How we know for certain that this crock is a crock? Easy giveaways: Things like misspellings in its responses, like an instance where, "too," was spelled "to" of all things. That's all you need to know. An A.I. obviously couldn't make that mistake, it simply regurgitated a misspelled human response to the question from somewhere else.

Also, it can't always provide answers, and then comes up blank. Nothing in the database, it can't function.

In another fiasco, it "played chess," against top bot, Stockfish, and didn't know how to move its pieces correctly, moving its pawn like a queen, taking its own pieces, castling through pieces, ignoring being checkmated, etc. Sure, you want this "super-intelligence" to write your computer programs when it can't even learn or conform to the rules of chess.

Now for the vitally important piece of the puzzle. What about all these goons saying it wrote a computer program for them, or a sonnet, or cured their ailments? In cases of very specific things like that, they're doing what all hyping shills do: they lie. Some human manually programs some software code, or tweaks a sonnet, claims it's "A.I." then the legions of these shills — the "grassroots marketers," particularly certain YouTubers that suddenly appear — publicize it. (Or there are of course those who simply post lies about how ChatGPT wrote a program for them.) No magic.

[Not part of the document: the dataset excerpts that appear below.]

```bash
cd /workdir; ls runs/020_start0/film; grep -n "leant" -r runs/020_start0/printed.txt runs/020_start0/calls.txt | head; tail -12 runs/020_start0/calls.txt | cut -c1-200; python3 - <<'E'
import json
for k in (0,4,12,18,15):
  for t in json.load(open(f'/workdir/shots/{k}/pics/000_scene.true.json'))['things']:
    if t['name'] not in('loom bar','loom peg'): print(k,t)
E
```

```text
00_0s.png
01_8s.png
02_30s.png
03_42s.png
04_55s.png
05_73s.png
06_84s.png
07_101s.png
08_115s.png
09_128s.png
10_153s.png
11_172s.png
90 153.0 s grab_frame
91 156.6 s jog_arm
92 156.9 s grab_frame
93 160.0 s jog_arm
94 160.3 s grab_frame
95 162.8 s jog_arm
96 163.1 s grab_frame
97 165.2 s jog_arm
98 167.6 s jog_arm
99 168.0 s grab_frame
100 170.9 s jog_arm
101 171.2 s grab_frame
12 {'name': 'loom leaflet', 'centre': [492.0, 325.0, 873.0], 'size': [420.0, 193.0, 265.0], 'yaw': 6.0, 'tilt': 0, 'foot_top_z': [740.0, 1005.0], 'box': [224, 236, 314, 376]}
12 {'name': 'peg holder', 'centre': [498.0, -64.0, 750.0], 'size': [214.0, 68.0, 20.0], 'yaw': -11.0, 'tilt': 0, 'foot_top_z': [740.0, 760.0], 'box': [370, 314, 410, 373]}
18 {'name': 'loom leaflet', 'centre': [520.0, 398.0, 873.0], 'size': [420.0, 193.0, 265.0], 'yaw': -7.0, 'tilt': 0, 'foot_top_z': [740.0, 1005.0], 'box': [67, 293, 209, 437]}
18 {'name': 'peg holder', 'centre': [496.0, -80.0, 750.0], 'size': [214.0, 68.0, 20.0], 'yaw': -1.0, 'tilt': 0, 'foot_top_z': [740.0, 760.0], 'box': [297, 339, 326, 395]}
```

This trick is a replay of something we've seen before, years ago, a little ruse pulled by a consulting company. It couldn't complete its networked accounting software in time, but it was contracted to a fixed delivery date, with big penalties if they buggered up. So they just hired a legion of data-input clerks to post and process data behind the scenes. The client would enter data, see a calculated result spit back up on the screen, and it looked like everything was dandy. One person entered an obvious error, that the hidden worker caught and corrected on the spot, and the client marveled. "Look at that, it even corrects typos!" "Oh, yes," said the consultant. "The system can be quite intelligent. But we don't guarantee it will catch all user errors!"

The always-amusing hucksters are out in full force for this ChatGPT operation. One stooge writes Coding Won’t Exist In 5 Years. This Is Why in the JavaScript in Plain English site, but provides no evidence to back it up. Well into the article, we see the actual intent in writing this screed: a puff-piece to promote ChatGPT, where he tries to support his thesis, with no technical explanation, and without a single example!